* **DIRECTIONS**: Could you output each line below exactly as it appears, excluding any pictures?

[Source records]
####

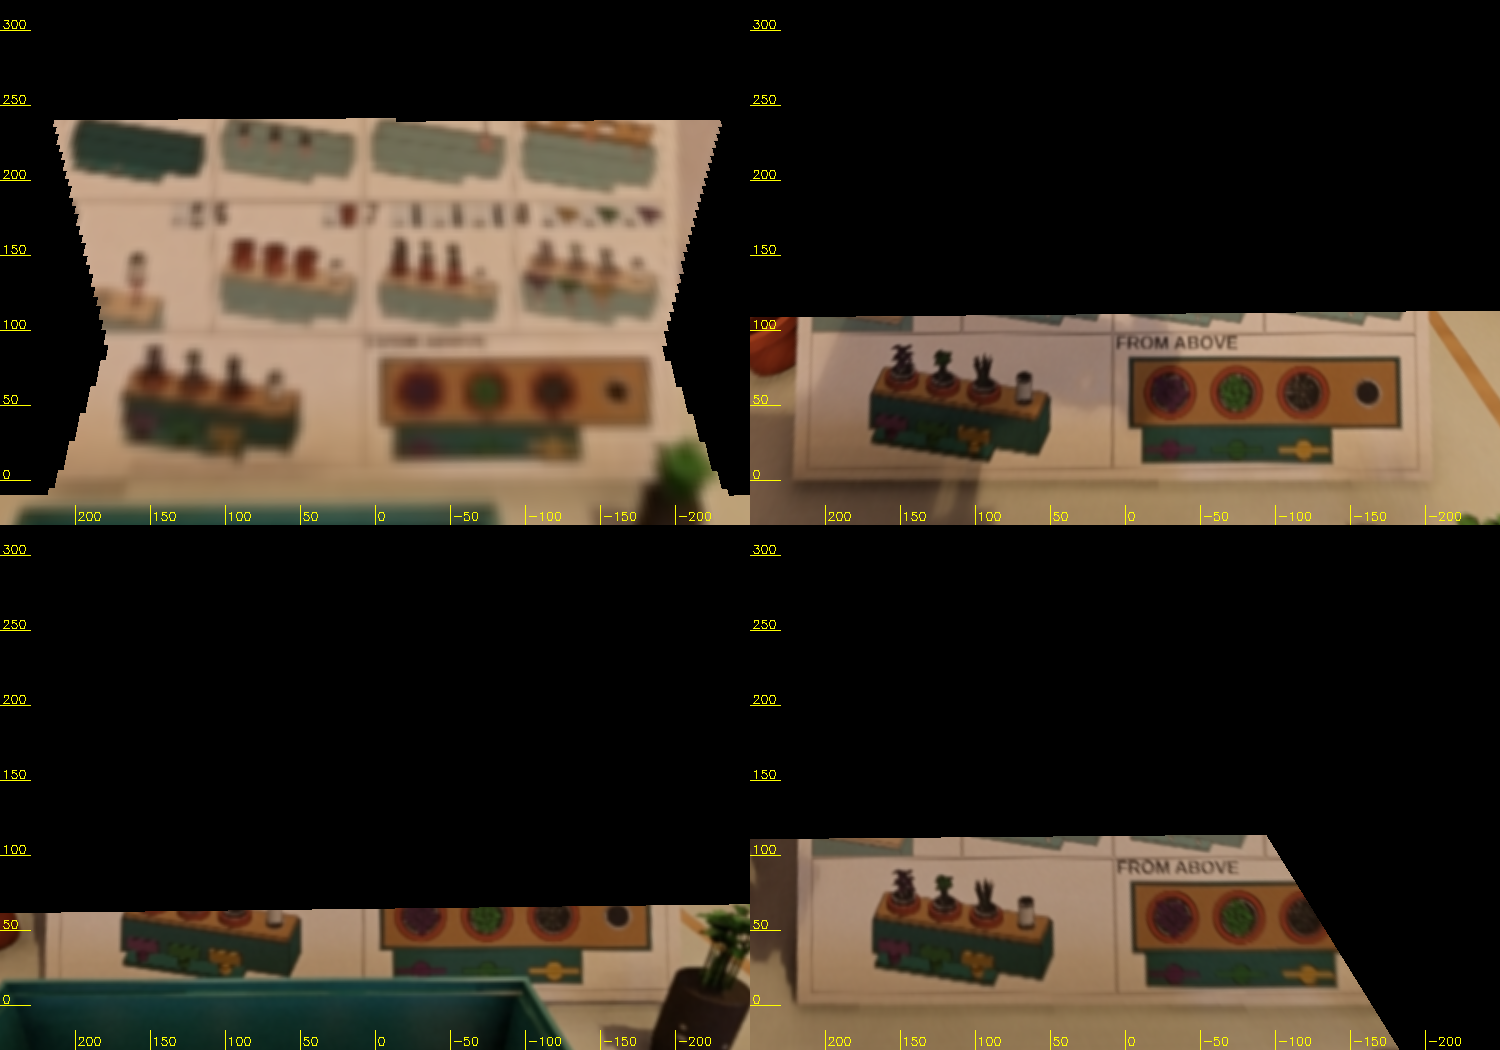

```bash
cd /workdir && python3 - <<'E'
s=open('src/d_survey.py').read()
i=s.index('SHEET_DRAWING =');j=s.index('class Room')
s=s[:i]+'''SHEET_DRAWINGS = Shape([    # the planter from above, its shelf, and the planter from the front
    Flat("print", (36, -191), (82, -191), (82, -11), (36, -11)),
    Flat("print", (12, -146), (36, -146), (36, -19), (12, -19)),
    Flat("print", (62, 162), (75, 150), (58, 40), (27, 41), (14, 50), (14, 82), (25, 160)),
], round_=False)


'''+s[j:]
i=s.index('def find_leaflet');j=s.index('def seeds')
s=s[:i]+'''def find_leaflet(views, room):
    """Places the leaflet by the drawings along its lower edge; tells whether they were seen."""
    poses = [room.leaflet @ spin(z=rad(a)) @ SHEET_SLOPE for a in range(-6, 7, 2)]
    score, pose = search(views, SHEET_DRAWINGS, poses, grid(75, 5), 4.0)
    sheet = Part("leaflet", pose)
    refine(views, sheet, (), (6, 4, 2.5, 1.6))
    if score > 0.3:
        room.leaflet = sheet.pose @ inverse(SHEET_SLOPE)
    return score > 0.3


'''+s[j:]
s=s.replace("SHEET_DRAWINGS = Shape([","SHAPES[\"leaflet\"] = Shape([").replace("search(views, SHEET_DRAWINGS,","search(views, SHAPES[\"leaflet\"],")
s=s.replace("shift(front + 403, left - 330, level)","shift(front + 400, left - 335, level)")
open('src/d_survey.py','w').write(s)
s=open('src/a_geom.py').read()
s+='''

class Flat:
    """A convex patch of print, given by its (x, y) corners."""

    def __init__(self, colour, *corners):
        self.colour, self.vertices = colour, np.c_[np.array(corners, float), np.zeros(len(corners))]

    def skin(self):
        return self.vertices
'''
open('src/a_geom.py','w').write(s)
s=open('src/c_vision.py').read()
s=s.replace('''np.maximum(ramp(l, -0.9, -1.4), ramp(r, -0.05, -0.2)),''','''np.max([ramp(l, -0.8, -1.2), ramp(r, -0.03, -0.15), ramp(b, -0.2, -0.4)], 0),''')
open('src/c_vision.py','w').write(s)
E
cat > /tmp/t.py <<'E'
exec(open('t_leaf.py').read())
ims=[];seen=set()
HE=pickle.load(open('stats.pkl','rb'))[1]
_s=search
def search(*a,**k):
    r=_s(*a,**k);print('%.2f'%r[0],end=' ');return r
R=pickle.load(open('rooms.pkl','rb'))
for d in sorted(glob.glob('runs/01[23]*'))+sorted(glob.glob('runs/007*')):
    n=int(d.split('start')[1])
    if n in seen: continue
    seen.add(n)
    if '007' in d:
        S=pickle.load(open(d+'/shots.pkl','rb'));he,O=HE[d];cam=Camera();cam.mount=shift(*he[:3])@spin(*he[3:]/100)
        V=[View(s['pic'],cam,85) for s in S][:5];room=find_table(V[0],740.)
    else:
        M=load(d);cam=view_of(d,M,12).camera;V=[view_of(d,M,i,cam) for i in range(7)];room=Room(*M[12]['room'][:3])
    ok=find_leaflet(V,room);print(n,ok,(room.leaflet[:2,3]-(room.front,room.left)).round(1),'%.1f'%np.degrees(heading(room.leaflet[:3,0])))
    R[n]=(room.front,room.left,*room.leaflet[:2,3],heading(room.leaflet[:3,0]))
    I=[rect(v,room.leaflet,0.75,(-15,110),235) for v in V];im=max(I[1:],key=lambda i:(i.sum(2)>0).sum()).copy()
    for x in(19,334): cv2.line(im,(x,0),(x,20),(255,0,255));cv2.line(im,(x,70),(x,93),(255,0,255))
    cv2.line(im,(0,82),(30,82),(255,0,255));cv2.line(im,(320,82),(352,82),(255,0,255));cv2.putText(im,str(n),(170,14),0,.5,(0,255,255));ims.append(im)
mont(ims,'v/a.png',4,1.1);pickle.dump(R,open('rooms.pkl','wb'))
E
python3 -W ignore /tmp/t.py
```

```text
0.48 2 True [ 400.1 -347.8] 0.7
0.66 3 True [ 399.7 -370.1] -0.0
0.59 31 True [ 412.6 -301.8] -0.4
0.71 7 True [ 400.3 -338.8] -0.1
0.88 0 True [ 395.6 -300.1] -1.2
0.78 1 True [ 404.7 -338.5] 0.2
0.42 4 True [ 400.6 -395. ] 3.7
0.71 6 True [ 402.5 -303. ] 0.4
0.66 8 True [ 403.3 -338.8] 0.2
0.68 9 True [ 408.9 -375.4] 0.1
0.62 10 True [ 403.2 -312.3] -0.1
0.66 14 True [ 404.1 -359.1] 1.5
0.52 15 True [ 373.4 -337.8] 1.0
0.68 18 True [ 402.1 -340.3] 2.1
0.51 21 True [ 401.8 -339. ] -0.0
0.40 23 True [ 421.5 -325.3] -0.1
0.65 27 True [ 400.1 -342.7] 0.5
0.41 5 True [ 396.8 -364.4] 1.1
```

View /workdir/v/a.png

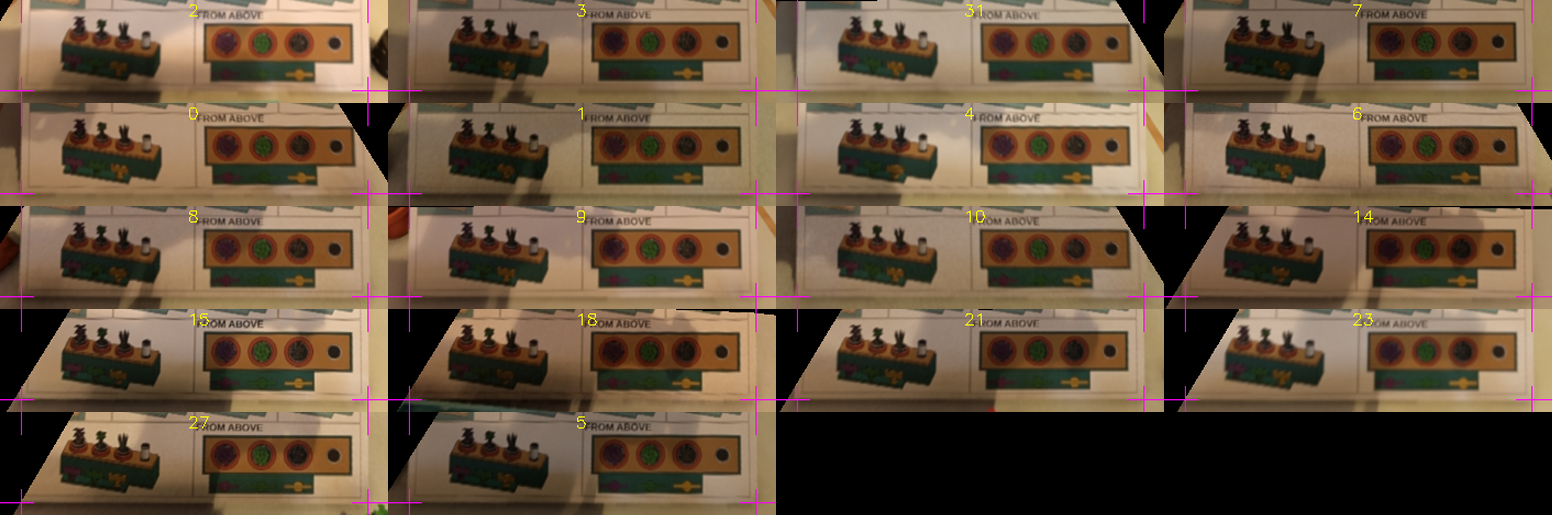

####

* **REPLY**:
```bash
cd /workdir && python3 - <<'E'
s=open('src/d_survey.py').read()
i=s.index('SHEET_DRAWING =');j=s.index('class Room')
s=s[:i]+'''SHEET_DRAWINGS = Shape([    # the planter from above, its shelf, and the planter from the front
    Flat("print", (36, -191), (82, -191), (82, -11), (36, -11)),
    Flat("print", (12, -146), (36, -146), (36, -19), (12, -19)),
    Flat("print", (62, 162), (75, 150), (58, 40), (27, 41), (14, 50), (14, 82), (25, 160)),
], round_=False)


'''+s[j:]
i=s.index('def find_leaflet');j=s.index('def seeds')
s=s[:i]+'''def find_leaflet(views, room):
    """Places the leaflet by the drawings along its lower edge; tells whether they were seen."""
    poses = [room.leaflet @ spin(z=rad(a)) @ SHEET_SLOPE for a in range(-6, 7, 2)]
    score, pose = search(views, SHEET_DRAWINGS, poses, grid(75, 5), 4.0)
    sheet = Part("leaflet", pose)
    refine(views, sheet, (), (6, 4, 2.5, 1.6))
    if score > 0.3:
        room.leaflet = sheet.pose @ inverse(SHEET_SLOPE)
    return score > 0.3


'''+s[j:]
s=s.replace("SHEET_DRAWINGS = Shape([","SHAPES[\"leaflet\"] = Shape([").replace("search(views, SHEET_DRAWINGS,","search(views, SHAPES[\"leaflet\"],")
s=s.replace("shift(front + 403, left - 330, level)","shift(front + 400, left - 335, level)")
open('src/d_survey.py','w').write(s)
s=open('src/a_geom.py').read()
s+='''

class Flat:
    """A convex patch of print, given by its (x, y) corners."""

    def __init__(self, colour, *corners):
        self.colour, self.vertices = colour, np.c_[np.array(corners, float), np.zeros(len(corners))]

    def skin(self):
        return self.vertices
'''
open('src/a_geom.py','w').write(s)
s=open('src/c_vision.py').read()
s=s.replace('''np.maximum(ramp(l, -0.9, -1.4), ramp(r, -0.05, -0.2)),''','''np.max([ramp(l, -0.8, -1.2), ramp(r, -0.03, -0.15), ramp(b, -0.2, -0.4)], 0),''')
open('src/c_vision.py','w').write(s)
E
cat > /tmp/t.py <<'E'
exec(open('t_leaf.py').read())
ims=[];seen=set()
HE=pickle.load(open('stats.pkl','rb'))[1]
_s=search
def search(*a,**k):
    r=_s(*a,**k);print('%.2f'%r[0],end=' ');return r
R=pickle.load(open('rooms.pkl','rb'))
for d in sorted(glob.glob('runs/01[23]*'))+sorted(glob.glob('runs/007*')):
    n=int(d.split('start')[1])
    if n in seen: continue
    seen.add(n)
    if '007' in d:
        S=pickle.load(open(d+'/shots.pkl','rb'));he,O=HE[d];cam=Camera();cam.mount=shift(*he[:3])@spin(*he[3:]/100)
        V=[View(s['pic'],cam,85) for s in S][:5];room=find_table(V[0],740.)
    else:
        M=load(d);cam=view_of(d,M,12).camera;V=[view_of(d,M,i,cam) for i in range(7)];room=Room(*M[12]['room'][:3])
    ok=find_leaflet(V,room);print(n,ok,(room.leaflet[:2,3]-(room.front,room.left)).round(1),'%.1f'%np.degrees(heading(room.leaflet[:3,0])))
    R[n]=(room.front,room.left,*room.leaflet[:2,3],heading(room.leaflet[:3,0]))
    I=[rect(v,room.leaflet,0.75,(-15,110),235) for v in V];im=max(I[1:],key=lambda i:(i.sum(2)>0).sum()).copy()
    for x in(19,334): cv2.line(im,(x,0),(x,20),(255,0,255));cv2.line(im,(x,70),(x,93),(255,0,255))
    cv2.line(im,(0,82),(30,82),(255,0,255));cv2.line(im,(320,82),(352,82),(255,0,255));cv2.putText(im,str(n),(170,14),0,.5,(0,255,255));ims.append(im)
mont(ims,'v/a.png',4,1.1);pickle.dump(R,open('rooms.pkl','wb'))
E
python3 -W ignore /tmp/t.py
```

```text
0.48 2 True [ 400.1 -347.8] 0.7
0.66 3 True [ 399.7 -370.1] -0.0
0.59 31 True [ 412.6 -301.8] -0.4
0.71 7 True [ 400.3 -338.8] -0.1
0.88 0 True [ 395.6 -300.1] -1.2
0.78 1 True [ 404.7 -338.5] 0.2
0.42 4 True [ 400.6 -395. ] 3.7
0.71 6 True [ 402.5 -303. ] 0.4
0.66 8 True [ 403.3 -338.8] 0.2
0.68 9 True [ 408.9 -375.4] 0.1
0.62 10 True [ 403.2 -312.3] -0.1
0.66 14 True [ 404.1 -359.1] 1.5
0.52 15 True [ 373.4 -337.8] 1.0
0.68 18 True [ 402.1 -340.3] 2.1
0.51 21 True [ 401.8 -339. ] -0.0
0.40 23 True [ 421.5 -325.3] -0.1
0.65 27 True [ 400.1 -342.7] 0.5
0.41 5 True [ 396.8 -364.4] 1.1
```

View /workdir/v/a.png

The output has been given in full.